Luna di miele già finita tra il presidente cileno Gabriel Boric e l’ampia maggioranza di cittadini che alle elezioni dello scorso marzo gli ha permesso di trionfare contro il candidato di destra Kast? Sembra di sì, visto che dopo l’inattesa batosta al referendum per l’approvazione delle nuova costituzione (il 62% ha votato “no”, lasciando in vigore la vecchia carta redatta da Pinochet) stanno arrivando altri nodi al pettine per il giovane presidente di sinistra.
A sette mesi dall’inizio del suo mandato, che durerà fino a marzo 2026, solo il 27% dell’opinione pubblica lo approva, mentre il 65% lo disapprova, secondo un recente sondaggio del società Cadem. E secondo gli analisti cileni, questo accade in parte per gli annosi problemi strutturali del Paese, in parte per gli errori compiuti dal governo Boric nei suoi primi mesi di attività, primo fra tutti il tentativo frettoloso di far approvare una nuova carta costituzionale non abbastanza discussa e soprattutto non condivisa con le altre forze parlamentari. Ora Boric dovrà affrontare due temi che da anni scuotono l’opinione pubblica cilena: la riforma delle pensioni (uno dei detonatori che nel 2019 fece scoppiare la rivolta popolare contro il governo di centrodestra di Piñera) e i gravi problemi di ordine pubblico che infiammano la regione meridionale dell’Araucania, dove da tempo è in atto una guerriglia a favore dei diritti degli indigeni Mapuche.
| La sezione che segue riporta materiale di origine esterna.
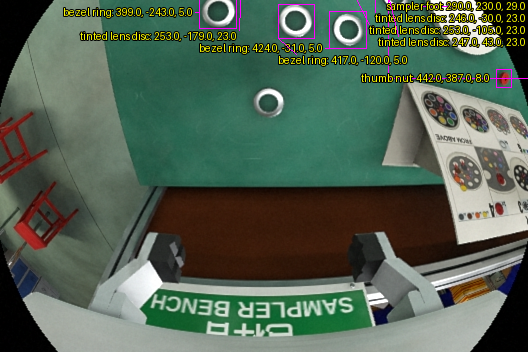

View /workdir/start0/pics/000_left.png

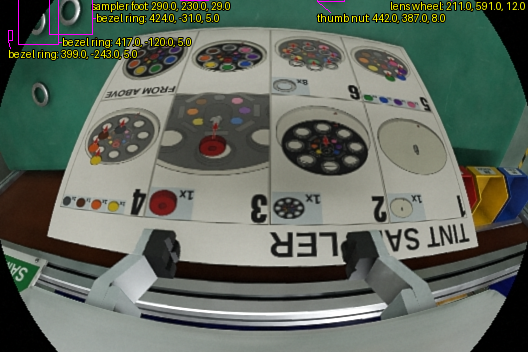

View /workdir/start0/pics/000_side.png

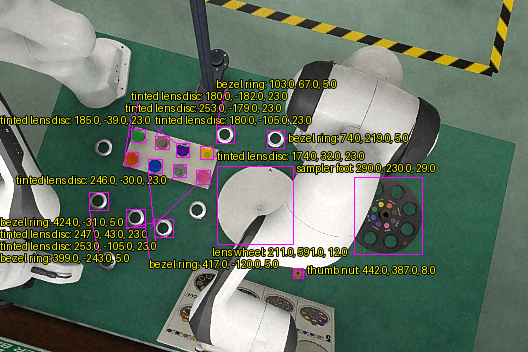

Il progetto di riforma pensionistica arriverà in Parlamento a breve e sarà un ulteriore banco di prova per il governo di sinistra. L’attuale modello pensionistico risale al 1980, ai tempi della dittatura di Pinochet, e si basa sul risparmio obbligatorio da parte dei lavoratori che viene gestito dalle AFP (sistema di fondi privato), anche se dal 2008, grazie al governo della socialista Bachelet, esiste anche una pensione di base solidale che consiste in un contributo statale per le persone più povere. Secondo i dati diffusi da Boric, attualmente in Cile il 72% delle pensioni è inferiore al salario minimo ed il 25% dei pensionati riceve una pensione al di sotto della soglia di povertà, mentre le AFP percepiscono enormi profitti, anche quando i risultati dei fondi sono negativi. Il suo disegno di legge prevede un sistema di pensionamento misto, composto da contributi statali, dei datori di lavoro e dei lavoratori, e la creazione di un ente pubblico di gestione dei fondi per mettere fine all’esclusiva dei privati.
Il secondo problema riguarda l’escalation di violenza nelle zone meridionali del Cile, dove da alcuni anni le rivendicazioni della popolazione Mapuche, sostenute anche da elementi dell’estrema sinistra, hanno imboccato la strada della rivolta, in alcuni casi dell’aperta guerriglia. Nella regione dell’Araucania, la più povera del Paese, gruppi politici e sociali indigeni chiedono da anni la restituzione delle terre “ancestrali” sottratte e cedute negli anni Ottanta a famiglie private e grandi imprese, tra le quali alcune multinazionali straniere. La scorsa settimana Boric si è recato per la prima volta nella zona ed è stato accolto da violente proteste: ci sono stati blocchi stradali e attacchi incendiari a camion e treni. «Se pensano di intimidire me o questo governo, si sbagliano di grosso», ha commentato il presidente durante una conferenza stampa, parlando per la prima volta di «atti di natura terroristica» e paragonando gli incendi dolosi (sono bruciate una scuola e una chiesa) «ai nazisti che bruciavano sinagoghe negli anni Trenta e alla dittatura militare cilena che bruciava libri nel 1973». Ha inoltre annunciato la creazione di due centri di supporto per le vittime della violenza nella regione e l’aumento della sorveglianza sulle principali rotte di trasporto nell’ambito della lotta al furto di legno, oltreché maggior controllo degli armamenti e sul miglioramento della sicurezza alimentare.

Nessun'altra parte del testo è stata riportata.